La Ville de Sherbrooke s'est dotée d'un premier Plan directeur du transport actif (PDTA) lundi à l'occasion de la séance du conseil municipal. La mise en oeuvre du plan proposé, évaluée à 61 M$, comprendrait l'ajout de 100 km de trottoirs et de 95 km de voies cyclables. Elle devrait commencer à l'été 2015 et pourrait s'étendre sur plus d'une quinzaine d'années.
« Le plan prévoit des réseaux piétonniers et cyclables qui seraient intégrés. Un ne se ferait pas au détriment de l'autre, mais ça signifie que des infrastructures seraient conjointes pour éviter des coûts supplémentaires », explique Denis Gélinas, directeur des projets majeurs à la Ville de Sherbrooke.
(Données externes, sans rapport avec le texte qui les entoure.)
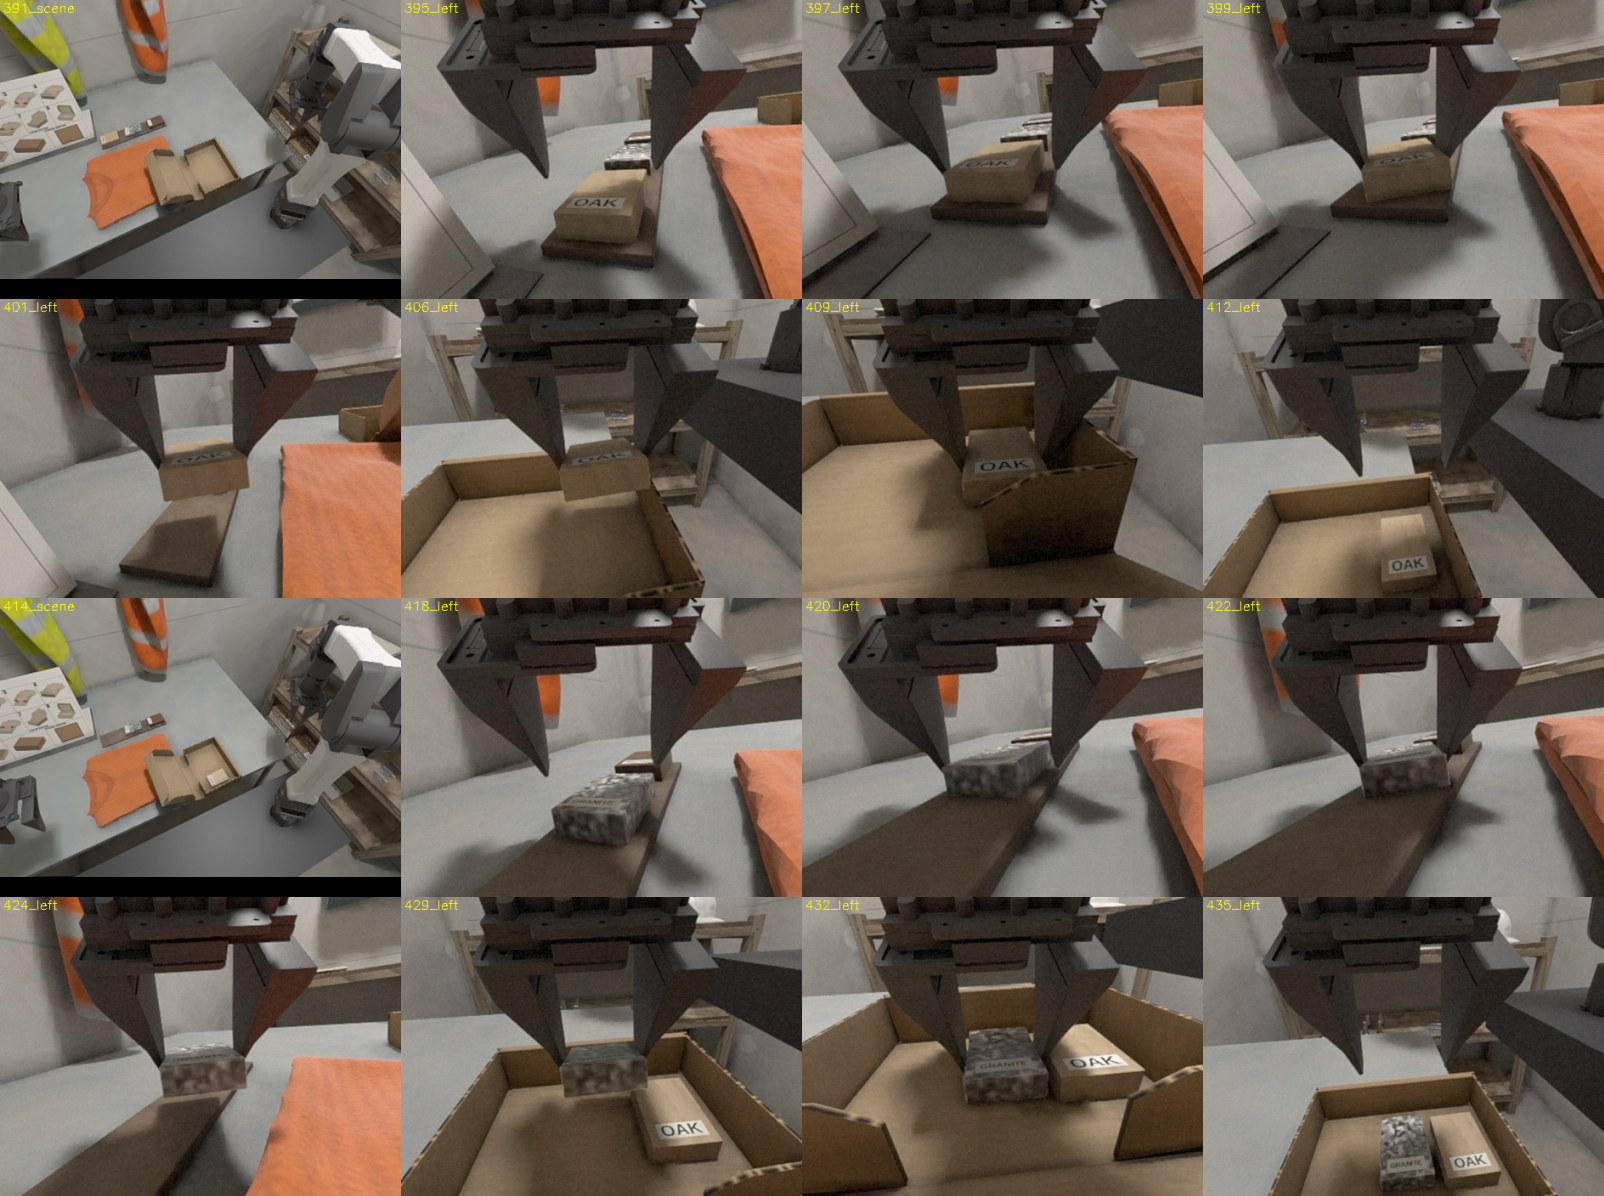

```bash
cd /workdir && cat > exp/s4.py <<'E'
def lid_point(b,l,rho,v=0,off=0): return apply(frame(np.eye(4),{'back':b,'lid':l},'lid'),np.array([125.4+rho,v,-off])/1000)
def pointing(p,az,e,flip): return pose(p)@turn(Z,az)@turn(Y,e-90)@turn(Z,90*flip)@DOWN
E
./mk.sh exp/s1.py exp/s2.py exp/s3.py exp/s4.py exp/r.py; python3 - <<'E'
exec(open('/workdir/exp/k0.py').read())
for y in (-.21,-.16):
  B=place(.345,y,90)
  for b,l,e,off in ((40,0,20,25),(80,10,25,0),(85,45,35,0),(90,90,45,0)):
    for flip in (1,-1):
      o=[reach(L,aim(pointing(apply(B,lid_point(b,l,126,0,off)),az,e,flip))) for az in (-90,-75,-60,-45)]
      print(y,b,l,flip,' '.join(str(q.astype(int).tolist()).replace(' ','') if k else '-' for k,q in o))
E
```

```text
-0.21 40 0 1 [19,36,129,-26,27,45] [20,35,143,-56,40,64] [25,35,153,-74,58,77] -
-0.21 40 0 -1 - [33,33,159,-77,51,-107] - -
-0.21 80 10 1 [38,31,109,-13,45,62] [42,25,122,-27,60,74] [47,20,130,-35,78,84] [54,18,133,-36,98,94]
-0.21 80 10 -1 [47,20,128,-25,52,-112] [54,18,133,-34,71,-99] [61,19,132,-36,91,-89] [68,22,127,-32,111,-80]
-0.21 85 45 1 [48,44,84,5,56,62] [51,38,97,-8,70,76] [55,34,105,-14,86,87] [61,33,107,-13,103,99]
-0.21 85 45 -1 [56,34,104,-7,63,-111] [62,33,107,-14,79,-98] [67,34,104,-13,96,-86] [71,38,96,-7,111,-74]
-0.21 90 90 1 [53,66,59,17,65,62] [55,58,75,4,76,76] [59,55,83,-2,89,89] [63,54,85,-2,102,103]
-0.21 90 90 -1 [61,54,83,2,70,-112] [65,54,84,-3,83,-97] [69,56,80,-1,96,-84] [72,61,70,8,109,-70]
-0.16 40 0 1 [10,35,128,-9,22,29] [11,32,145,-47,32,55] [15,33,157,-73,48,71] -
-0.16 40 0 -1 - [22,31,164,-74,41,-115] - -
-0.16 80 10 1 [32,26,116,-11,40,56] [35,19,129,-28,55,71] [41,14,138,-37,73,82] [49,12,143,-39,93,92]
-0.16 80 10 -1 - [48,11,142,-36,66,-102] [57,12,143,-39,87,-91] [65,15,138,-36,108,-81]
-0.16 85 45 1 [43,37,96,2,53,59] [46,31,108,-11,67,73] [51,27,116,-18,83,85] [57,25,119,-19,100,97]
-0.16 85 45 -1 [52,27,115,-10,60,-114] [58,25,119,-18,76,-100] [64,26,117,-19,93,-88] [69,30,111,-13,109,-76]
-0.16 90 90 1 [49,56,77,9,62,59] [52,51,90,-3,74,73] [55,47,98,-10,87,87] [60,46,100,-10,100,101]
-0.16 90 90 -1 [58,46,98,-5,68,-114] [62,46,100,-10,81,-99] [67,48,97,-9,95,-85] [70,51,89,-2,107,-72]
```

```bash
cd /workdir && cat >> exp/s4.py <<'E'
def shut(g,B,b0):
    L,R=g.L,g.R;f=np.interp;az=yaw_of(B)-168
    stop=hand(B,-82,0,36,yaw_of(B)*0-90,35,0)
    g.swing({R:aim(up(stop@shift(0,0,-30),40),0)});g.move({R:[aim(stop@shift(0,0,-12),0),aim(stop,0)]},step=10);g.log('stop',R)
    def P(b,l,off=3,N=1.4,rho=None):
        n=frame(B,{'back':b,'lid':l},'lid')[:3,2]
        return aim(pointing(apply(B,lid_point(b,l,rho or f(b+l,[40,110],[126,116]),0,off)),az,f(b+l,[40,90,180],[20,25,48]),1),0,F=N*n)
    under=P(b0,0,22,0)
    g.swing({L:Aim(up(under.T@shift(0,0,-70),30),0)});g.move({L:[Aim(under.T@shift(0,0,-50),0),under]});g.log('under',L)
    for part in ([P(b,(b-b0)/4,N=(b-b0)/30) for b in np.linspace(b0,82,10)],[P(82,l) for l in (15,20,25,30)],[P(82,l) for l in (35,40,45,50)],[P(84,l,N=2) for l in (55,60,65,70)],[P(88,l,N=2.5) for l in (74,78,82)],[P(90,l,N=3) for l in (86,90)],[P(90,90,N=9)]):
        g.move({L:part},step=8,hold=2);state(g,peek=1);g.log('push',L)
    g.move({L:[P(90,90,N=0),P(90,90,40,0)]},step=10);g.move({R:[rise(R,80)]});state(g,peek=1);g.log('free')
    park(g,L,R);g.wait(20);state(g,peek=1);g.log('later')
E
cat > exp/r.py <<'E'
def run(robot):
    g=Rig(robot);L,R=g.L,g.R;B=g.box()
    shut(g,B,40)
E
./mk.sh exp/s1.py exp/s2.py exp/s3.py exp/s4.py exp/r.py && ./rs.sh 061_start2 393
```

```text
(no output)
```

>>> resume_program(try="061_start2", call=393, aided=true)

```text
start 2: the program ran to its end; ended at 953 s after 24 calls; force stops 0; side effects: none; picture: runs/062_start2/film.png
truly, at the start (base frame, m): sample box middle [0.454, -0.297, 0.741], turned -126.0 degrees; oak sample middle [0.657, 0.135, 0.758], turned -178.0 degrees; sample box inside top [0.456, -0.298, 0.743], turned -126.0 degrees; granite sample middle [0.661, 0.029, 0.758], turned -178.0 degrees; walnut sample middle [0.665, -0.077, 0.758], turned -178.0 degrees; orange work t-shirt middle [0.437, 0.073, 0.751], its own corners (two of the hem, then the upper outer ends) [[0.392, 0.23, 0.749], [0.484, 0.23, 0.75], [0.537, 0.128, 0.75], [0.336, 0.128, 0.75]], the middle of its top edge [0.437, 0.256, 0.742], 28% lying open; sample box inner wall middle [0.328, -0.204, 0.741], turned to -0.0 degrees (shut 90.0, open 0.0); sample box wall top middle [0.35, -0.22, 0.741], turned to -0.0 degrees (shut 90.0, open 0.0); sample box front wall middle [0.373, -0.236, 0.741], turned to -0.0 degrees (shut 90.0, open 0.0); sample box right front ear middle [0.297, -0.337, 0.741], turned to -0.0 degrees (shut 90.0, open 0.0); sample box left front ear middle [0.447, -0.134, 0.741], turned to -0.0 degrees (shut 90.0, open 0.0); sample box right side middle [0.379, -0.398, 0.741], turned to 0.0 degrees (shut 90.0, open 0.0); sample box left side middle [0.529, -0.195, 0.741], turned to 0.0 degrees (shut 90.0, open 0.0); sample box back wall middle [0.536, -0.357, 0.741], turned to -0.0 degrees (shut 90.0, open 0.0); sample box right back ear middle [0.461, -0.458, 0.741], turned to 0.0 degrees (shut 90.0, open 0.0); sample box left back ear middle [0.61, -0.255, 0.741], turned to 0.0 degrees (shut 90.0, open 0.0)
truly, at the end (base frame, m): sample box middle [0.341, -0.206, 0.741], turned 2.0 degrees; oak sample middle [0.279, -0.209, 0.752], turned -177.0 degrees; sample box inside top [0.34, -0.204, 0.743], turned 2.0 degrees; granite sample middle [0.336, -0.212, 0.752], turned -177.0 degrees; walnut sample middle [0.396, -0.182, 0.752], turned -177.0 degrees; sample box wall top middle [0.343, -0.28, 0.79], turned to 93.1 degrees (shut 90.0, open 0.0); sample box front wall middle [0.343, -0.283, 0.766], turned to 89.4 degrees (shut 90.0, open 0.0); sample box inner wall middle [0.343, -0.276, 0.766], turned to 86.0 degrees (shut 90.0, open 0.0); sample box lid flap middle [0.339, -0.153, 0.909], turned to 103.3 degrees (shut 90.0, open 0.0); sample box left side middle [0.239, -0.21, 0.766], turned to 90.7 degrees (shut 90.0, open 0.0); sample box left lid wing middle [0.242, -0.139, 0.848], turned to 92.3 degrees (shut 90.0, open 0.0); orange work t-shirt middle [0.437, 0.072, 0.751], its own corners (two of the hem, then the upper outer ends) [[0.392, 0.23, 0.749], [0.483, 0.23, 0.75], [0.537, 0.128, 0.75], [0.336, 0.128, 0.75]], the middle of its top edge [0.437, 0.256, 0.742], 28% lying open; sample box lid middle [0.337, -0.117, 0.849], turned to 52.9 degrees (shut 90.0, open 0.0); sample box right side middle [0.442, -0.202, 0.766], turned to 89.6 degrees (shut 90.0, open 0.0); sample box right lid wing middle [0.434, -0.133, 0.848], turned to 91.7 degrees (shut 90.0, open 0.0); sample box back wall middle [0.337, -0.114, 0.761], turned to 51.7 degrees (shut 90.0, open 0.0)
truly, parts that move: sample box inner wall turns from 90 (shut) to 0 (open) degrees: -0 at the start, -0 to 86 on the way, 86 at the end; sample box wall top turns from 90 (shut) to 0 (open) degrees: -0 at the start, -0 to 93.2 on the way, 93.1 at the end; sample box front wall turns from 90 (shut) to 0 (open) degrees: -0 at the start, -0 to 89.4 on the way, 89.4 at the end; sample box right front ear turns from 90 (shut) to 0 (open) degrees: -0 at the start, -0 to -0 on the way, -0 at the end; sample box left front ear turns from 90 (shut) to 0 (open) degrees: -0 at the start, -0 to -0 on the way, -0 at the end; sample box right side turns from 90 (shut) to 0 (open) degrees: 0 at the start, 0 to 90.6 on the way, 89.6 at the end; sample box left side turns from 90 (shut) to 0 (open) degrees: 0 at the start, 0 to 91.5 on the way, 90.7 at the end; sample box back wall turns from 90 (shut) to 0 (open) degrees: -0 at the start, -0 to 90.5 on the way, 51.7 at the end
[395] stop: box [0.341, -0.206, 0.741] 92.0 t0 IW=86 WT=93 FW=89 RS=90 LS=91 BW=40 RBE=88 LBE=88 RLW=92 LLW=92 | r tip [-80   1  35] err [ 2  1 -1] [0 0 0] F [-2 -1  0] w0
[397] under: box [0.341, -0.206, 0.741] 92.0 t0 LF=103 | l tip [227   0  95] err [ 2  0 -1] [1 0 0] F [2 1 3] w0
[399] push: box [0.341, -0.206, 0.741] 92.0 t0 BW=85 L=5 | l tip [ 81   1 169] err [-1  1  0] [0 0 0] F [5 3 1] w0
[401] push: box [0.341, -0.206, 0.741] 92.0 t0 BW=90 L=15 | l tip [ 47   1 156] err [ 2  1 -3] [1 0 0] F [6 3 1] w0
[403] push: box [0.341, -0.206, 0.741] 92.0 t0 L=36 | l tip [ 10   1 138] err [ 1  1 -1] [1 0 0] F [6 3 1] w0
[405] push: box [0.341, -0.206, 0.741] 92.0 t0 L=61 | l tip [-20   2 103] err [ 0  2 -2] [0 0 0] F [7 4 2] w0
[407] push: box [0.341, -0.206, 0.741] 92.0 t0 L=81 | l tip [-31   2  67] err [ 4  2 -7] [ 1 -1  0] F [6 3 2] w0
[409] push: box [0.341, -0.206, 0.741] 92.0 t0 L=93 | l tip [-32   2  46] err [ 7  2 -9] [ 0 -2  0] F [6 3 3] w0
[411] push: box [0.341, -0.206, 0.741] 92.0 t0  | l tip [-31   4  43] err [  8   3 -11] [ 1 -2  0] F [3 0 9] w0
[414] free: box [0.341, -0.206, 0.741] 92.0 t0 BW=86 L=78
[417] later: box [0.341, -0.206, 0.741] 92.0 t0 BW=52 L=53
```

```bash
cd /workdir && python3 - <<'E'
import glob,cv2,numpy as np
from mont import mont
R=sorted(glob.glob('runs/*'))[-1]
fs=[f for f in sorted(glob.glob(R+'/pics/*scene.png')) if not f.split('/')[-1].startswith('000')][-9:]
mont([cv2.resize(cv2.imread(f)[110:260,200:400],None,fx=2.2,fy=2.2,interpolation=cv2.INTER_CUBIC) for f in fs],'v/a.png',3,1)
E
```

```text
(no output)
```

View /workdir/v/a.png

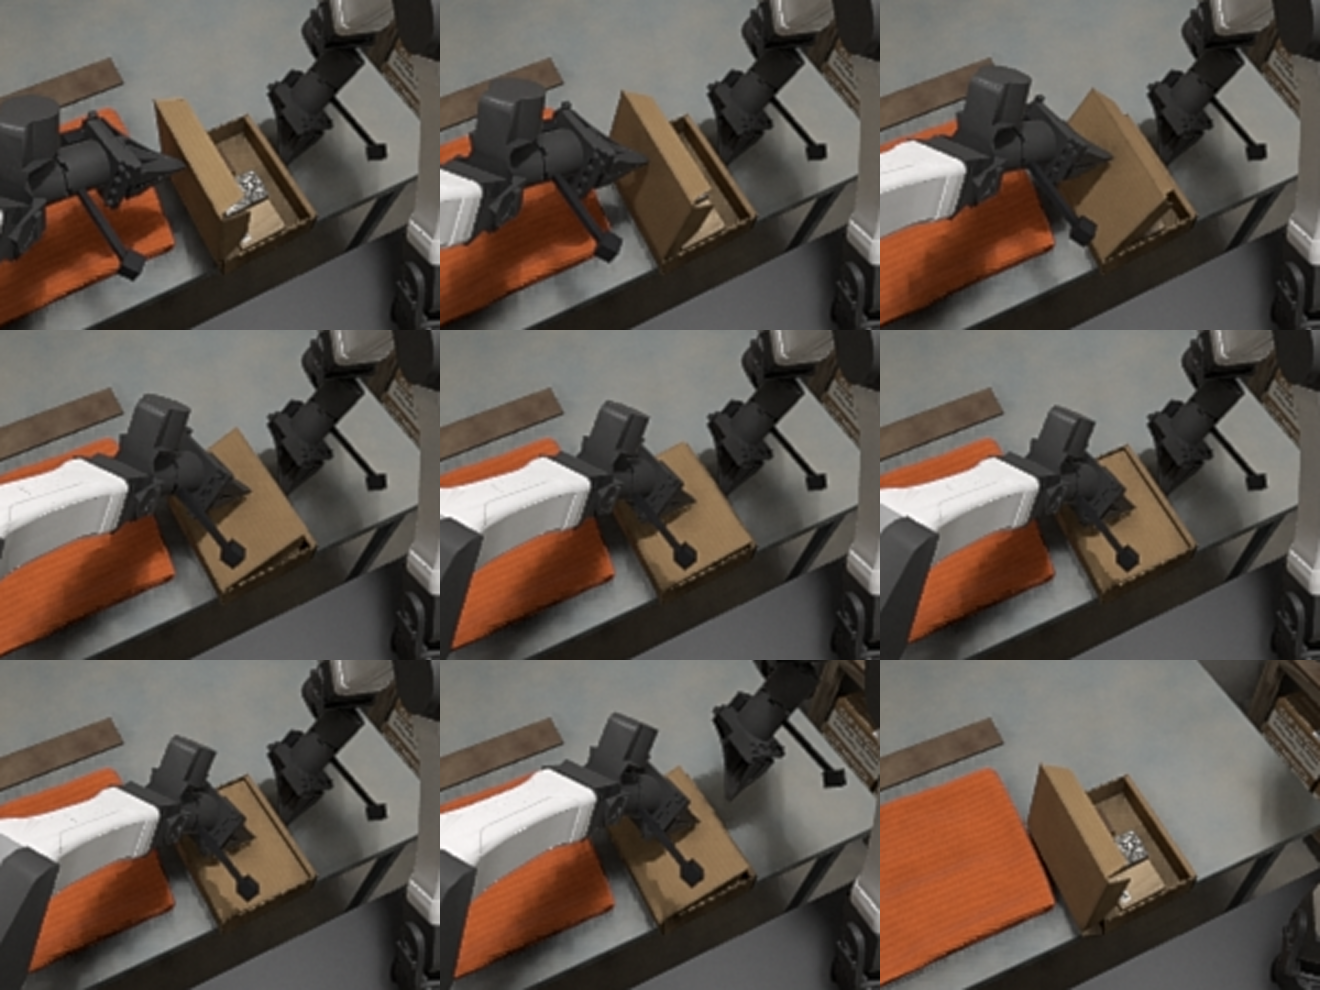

Le réseau actuel compte 280 km de trottoirs et 130 km de voies cyclables.
Le réseau proposé vise notamment à offrir un lien cyclable utilitaire à moins de 1000 mètres de tout logement et un lien cyclable utilitaire à moins de 300 m pour 80 % des logements à l'intérieur du périmètre d'urbanisation. Il est déterminé en fonction des caractéristiques physiques du territoire, de l'organisation du réseau routier actuel et projeté, des générateurs de déplacements et des projections de développement de la ville.
« Le plan correspond aux attentes relevées dans les différentes consultations qu'on a eues dans les trois dernières années. Ça respecte des manières de voir l'implantation des trottoirs via une grille de priorisation. Quand on regarde le plan, il y a des choses qui pourraient être réalisées seulement dans 15-20 ans, mais on est obligés d'avertir le conseil que théoriquement un trottoir pourrait être nécessaire. »
M. Gélinas cite le secteur de l'est, le long de la rue King, où le développement de la rue des Rocheuses pourrait entraîner des besoins pour les piétons d'ici une ou deux décennies. « Même chose sur le boulevard Bourque entre la rue du Président-Kennedy et l'entrée du secteur Deauville. Ce sont 5 km où il n'y a pas beaucoup de piétons. »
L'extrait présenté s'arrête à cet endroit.